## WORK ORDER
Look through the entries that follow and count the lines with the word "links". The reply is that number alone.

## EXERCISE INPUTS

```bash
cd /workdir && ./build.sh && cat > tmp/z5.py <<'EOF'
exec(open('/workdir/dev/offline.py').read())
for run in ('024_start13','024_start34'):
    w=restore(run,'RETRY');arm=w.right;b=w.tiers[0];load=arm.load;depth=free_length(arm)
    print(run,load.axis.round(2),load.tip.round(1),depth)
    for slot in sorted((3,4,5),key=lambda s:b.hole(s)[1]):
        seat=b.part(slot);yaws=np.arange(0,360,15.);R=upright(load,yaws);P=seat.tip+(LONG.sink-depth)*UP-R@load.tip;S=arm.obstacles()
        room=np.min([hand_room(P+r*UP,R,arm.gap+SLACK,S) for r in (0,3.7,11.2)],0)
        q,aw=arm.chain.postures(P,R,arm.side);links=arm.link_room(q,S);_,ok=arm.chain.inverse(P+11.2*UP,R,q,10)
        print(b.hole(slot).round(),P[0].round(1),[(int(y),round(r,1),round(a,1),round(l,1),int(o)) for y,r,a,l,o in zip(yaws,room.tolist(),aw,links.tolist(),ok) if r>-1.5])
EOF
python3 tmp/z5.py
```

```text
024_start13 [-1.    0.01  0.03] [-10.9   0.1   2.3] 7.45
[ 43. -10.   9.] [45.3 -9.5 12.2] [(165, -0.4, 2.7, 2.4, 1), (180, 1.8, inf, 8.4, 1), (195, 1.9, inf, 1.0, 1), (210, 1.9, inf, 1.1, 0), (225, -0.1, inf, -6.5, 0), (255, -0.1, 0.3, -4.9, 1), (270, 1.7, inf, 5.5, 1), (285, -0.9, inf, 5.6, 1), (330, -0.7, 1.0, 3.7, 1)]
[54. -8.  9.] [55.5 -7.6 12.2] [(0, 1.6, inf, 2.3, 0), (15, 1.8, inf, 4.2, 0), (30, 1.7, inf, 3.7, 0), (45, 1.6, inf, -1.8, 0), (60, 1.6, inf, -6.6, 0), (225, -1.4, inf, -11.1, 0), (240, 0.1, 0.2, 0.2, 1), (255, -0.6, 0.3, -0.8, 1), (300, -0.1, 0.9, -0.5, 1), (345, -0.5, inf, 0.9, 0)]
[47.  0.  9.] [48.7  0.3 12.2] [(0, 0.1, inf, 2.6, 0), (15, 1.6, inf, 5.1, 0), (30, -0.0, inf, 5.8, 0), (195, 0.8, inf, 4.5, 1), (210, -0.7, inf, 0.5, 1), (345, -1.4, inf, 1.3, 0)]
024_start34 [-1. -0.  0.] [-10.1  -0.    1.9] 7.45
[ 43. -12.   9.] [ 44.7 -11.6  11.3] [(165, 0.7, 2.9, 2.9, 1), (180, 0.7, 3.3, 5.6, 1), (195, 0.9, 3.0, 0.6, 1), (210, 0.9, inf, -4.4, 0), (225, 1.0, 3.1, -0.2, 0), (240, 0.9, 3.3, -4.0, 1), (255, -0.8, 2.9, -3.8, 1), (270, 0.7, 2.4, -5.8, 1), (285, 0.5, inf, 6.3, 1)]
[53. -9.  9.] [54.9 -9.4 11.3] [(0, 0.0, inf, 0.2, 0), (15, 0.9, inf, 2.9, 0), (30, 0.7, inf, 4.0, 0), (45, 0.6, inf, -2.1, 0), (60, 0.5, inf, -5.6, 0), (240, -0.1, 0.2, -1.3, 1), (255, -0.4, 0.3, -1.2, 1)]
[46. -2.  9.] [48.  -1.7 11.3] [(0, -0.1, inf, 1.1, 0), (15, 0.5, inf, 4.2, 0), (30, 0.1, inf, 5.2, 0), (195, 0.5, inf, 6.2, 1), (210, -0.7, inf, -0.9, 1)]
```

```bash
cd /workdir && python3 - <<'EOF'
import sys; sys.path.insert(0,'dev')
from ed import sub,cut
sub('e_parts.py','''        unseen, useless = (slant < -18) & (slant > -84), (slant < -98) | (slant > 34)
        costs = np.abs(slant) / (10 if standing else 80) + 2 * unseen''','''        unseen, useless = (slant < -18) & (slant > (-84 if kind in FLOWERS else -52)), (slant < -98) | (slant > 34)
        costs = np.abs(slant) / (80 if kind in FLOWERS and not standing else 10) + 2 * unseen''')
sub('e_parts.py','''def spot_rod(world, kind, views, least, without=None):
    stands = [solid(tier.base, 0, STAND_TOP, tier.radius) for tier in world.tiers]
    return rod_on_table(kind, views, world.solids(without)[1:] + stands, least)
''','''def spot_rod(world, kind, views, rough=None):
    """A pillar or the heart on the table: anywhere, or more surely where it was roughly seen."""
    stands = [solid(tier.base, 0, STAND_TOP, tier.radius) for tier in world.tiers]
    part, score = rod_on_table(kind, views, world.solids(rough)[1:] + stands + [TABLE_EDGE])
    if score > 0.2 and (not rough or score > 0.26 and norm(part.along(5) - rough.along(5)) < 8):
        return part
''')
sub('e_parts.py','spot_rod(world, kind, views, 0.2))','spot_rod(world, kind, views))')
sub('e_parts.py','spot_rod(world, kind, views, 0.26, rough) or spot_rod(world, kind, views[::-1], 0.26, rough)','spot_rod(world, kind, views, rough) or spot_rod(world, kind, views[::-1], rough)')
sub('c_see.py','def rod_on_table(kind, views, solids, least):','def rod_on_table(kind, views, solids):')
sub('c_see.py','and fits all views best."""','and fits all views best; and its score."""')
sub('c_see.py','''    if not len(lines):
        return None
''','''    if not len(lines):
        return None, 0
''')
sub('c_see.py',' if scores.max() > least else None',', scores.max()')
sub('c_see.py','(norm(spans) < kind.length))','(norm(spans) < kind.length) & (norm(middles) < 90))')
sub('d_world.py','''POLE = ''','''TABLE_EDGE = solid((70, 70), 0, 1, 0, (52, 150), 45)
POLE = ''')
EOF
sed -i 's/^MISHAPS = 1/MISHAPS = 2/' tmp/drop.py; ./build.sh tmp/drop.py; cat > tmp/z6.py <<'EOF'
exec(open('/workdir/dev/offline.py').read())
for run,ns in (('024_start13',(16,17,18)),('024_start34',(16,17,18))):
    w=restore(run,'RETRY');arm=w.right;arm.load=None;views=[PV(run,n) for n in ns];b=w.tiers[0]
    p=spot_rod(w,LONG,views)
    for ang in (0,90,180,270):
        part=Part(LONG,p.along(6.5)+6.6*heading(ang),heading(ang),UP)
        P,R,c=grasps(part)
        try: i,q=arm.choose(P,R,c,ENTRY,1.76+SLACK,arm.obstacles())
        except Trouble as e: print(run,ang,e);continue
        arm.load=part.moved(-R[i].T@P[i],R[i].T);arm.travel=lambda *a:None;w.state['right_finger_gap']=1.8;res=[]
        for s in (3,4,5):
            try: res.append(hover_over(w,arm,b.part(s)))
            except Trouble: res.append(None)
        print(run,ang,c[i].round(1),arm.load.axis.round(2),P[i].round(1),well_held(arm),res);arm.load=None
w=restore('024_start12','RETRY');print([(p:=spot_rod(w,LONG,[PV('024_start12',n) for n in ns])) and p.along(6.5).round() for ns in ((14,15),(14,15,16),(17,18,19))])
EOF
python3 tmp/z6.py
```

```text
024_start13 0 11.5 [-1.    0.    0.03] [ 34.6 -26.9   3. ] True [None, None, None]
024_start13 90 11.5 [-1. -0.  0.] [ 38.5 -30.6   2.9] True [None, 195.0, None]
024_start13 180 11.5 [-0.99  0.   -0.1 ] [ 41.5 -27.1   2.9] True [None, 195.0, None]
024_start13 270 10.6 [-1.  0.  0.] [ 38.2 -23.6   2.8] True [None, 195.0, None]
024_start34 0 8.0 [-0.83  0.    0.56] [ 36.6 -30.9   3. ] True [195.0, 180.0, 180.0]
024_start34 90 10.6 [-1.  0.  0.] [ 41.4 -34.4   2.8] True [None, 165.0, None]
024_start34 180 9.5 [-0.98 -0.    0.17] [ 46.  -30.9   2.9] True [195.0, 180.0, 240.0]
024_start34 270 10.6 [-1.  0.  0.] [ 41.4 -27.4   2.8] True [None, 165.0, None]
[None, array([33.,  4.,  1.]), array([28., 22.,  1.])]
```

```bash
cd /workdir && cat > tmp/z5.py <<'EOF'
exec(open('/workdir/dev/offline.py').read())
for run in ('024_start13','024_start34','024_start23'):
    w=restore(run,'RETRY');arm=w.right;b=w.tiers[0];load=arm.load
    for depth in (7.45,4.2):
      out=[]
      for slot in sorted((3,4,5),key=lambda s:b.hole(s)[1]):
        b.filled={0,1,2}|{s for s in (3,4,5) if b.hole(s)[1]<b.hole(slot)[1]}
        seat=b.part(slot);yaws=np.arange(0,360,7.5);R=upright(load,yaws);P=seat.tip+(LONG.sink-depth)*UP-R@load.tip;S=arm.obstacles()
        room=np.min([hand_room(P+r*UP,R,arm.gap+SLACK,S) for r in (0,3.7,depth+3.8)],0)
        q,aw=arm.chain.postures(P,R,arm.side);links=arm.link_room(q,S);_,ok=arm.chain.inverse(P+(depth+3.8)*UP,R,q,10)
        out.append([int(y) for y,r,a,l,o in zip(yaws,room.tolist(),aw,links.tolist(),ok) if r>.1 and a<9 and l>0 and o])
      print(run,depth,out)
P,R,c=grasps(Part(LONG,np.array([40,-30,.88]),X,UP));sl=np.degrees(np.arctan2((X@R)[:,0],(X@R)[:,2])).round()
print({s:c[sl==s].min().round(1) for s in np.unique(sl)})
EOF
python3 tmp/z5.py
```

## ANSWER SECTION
4